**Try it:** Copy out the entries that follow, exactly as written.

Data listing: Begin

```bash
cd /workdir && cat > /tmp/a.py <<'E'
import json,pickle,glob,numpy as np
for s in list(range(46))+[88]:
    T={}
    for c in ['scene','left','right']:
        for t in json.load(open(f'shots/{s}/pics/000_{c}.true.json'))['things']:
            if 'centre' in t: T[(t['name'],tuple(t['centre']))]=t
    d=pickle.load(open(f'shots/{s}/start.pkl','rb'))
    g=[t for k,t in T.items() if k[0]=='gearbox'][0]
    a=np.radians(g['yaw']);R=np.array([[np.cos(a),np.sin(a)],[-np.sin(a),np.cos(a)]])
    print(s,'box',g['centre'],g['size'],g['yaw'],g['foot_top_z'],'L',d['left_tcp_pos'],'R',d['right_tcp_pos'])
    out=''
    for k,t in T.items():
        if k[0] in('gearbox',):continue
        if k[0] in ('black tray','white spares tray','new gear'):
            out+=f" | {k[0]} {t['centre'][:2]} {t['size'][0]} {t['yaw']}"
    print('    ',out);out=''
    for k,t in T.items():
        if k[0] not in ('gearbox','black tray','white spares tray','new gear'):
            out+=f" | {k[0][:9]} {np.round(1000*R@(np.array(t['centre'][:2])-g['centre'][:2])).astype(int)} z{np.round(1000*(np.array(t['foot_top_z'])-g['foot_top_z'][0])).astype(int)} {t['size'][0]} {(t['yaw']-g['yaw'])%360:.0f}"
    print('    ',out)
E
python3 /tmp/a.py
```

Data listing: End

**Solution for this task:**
```bash
cd /workdir && cat > /tmp/a.py <<'E'
import json,pickle,glob,numpy as np
for s in list(range(46))+[88]:
    T={}
    for c in ['scene','left','right']:
        for t in json.load(open(f'shots/{s}/pics/000_{c}.true.json'))['things']:
            if 'centre' in t: T[(t['name'],tuple(t['centre']))]=t
    d=pickle.load(open(f'shots/{s}/start.pkl','rb'))
    g=[t for k,t in T.items() if k[0]=='gearbox'][0]
    a=np.radians(g['yaw']);R=np.array([[np.cos(a),np.sin(a)],[-np.sin(a),np.cos(a)]])
    print(s,'box',g['centre'],g['size'],g['yaw'],g['foot_top_z'],'L',d['left_tcp_pos'],'R',d['right_tcp_pos'])
    out=''
    for k,t in T.items():
        if k[0] in('gearbox',):continue
        if k[0] in ('black tray','white spares tray','new gear'):
            out+=f" | {k[0]} {t['centre'][:2]} {t['size'][0]} {t['yaw']}"
    print('    ',out);out=''
    for k,t in T.items():
        if k[0] not in ('gearbox','black tray','white spares tray','new gear'):
            out+=f" | {k[0][:9]} {np.round(1000*R@(np.array(t['centre'][:2])-g['centre'][:2])).astype(int)} z{np.round(1000*(np.array(t['foot_top_z'])-g['foot_top_z'][0])).astype(int)} {t['size'][0]} {(t['yaw']-g['yaw'])%360:.0f}"
    print('    ',out)
E
python3 /tmp/a.py
```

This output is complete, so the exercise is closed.